Dal governo

Obbligo vaccini a tutta autocertificazione. E per prenotare bastano una telefonata o una mail. Arriva la circolare «slim» Miur-Salute

di Barbara Gobbi

La parola d’ordine è: semplificare al massimo. Davanti al caos organizzativo, alle ricette fai-da-te proposte dalle singole Regioni, ai paletti sulla privacy che limitano le scorciatoie possibili - per quanto proprio oggi il Garante sia intervenuto d’urgenza autorizzando la trasmissione di dati da scuole ad Asl con queste ultime che una volta ricevuto l’elenco degli iscritti a nidi, materne e scuole dell’obbligo provvedono a contattare le famiglie - le ministre dell’Istruzione e della Salute Valeria Fedeli e Beatrice Lorenzin sono corse ai ripari.

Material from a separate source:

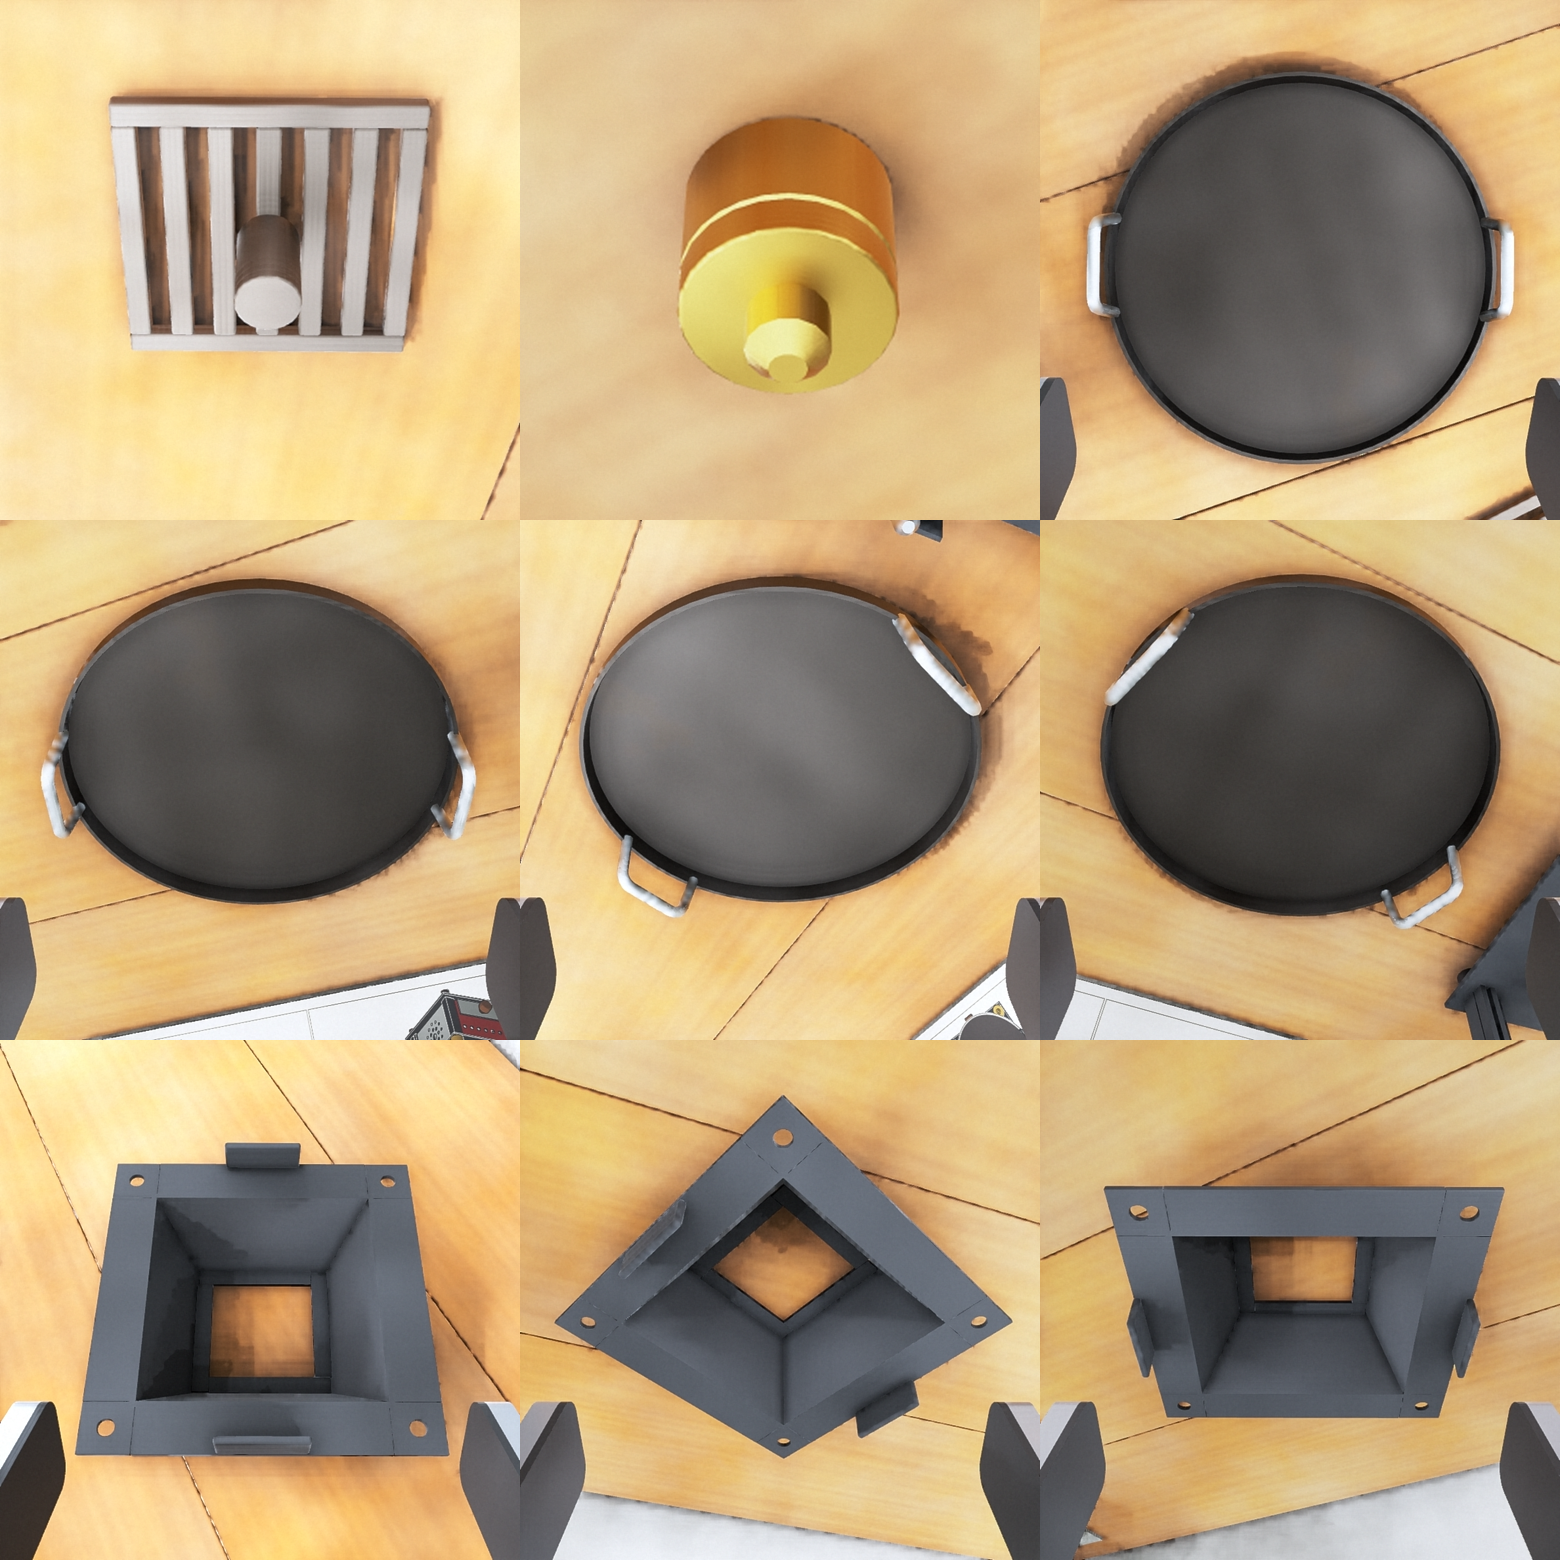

Una circolare congiunta interviene dunque con le indicazioni operative utili per l’anno scolastico 2017/2018. Nel provvedimento si ricordano le scadenze per la presentazione della documentazione: l’11 settembre (il 10 settebre, che compare nella legge, cade di domenica) per nidi e materne, incluse le scuole primarie non paritarie - e il 31 ottobre 2017. Ma, soprattutto, si punta ad «agevolare le famiglie nell’adempimento degli obblighi vaccinali». E «favorire un positivo rapporto scuola-famiglia in fase di prima attuazione della normativa». Come? Sdoganando al massimo il ricorso all’autocertificazione. «La richiesta di vaccinazione - spiegano dai due ministeri - potrà essere effettuata anche telefonicamente (purché la telefonata sia riscontrata positivamente, con un appuntamento fissato), inviando una mail all’indirizzo di posta elettronica ordinaria (PEO) o certificata (Pec) di una delle Asl della regione di appartenenza o inoltrando una raccomandata con avviso di ricevimento. In tutti questi casi, e solo per l’anno scolastico 2017/2018, in alternativa alla presentazione della copia della formale richiesta di vaccinazione si potrà autocertificare di aver richiesto alla Asl di effettuare le vaccinazioni non ancora somministrate».

In caso di autocertificazione, la circolare conferma che la certificazione comprovante l’avvenuta vaccinazione dovrà comunque essere prodotta entro il 10 marzo 2018. Altrimenti, il minore «non potrà più accedere ai servizi», fino alla presentazione della documentazione richiesta. «È molto rischioso dare deroghe o proroghe, perchè così si lascia aperta un’area di rischio che colpisce i più deboli», ha tenuto a sottolineare la ministra Lorenzin. «Proprio questo ci ha spinto a prendere provedimenti seri e duri negli ultimi mesi».

Intanto, scuole, Asl e famiglie con l’autocertificazione avranno l’occasione per una bella boccata d’ossigeno. Ad accompagnare i genitori nella scelta saranno anche campagne di comunicazione: «Bisogna lavorare molto e sarà attuata una campagna di comunicazione che durerà per tutto l’anno», ha affermato a questo proposito la titolare della Salute.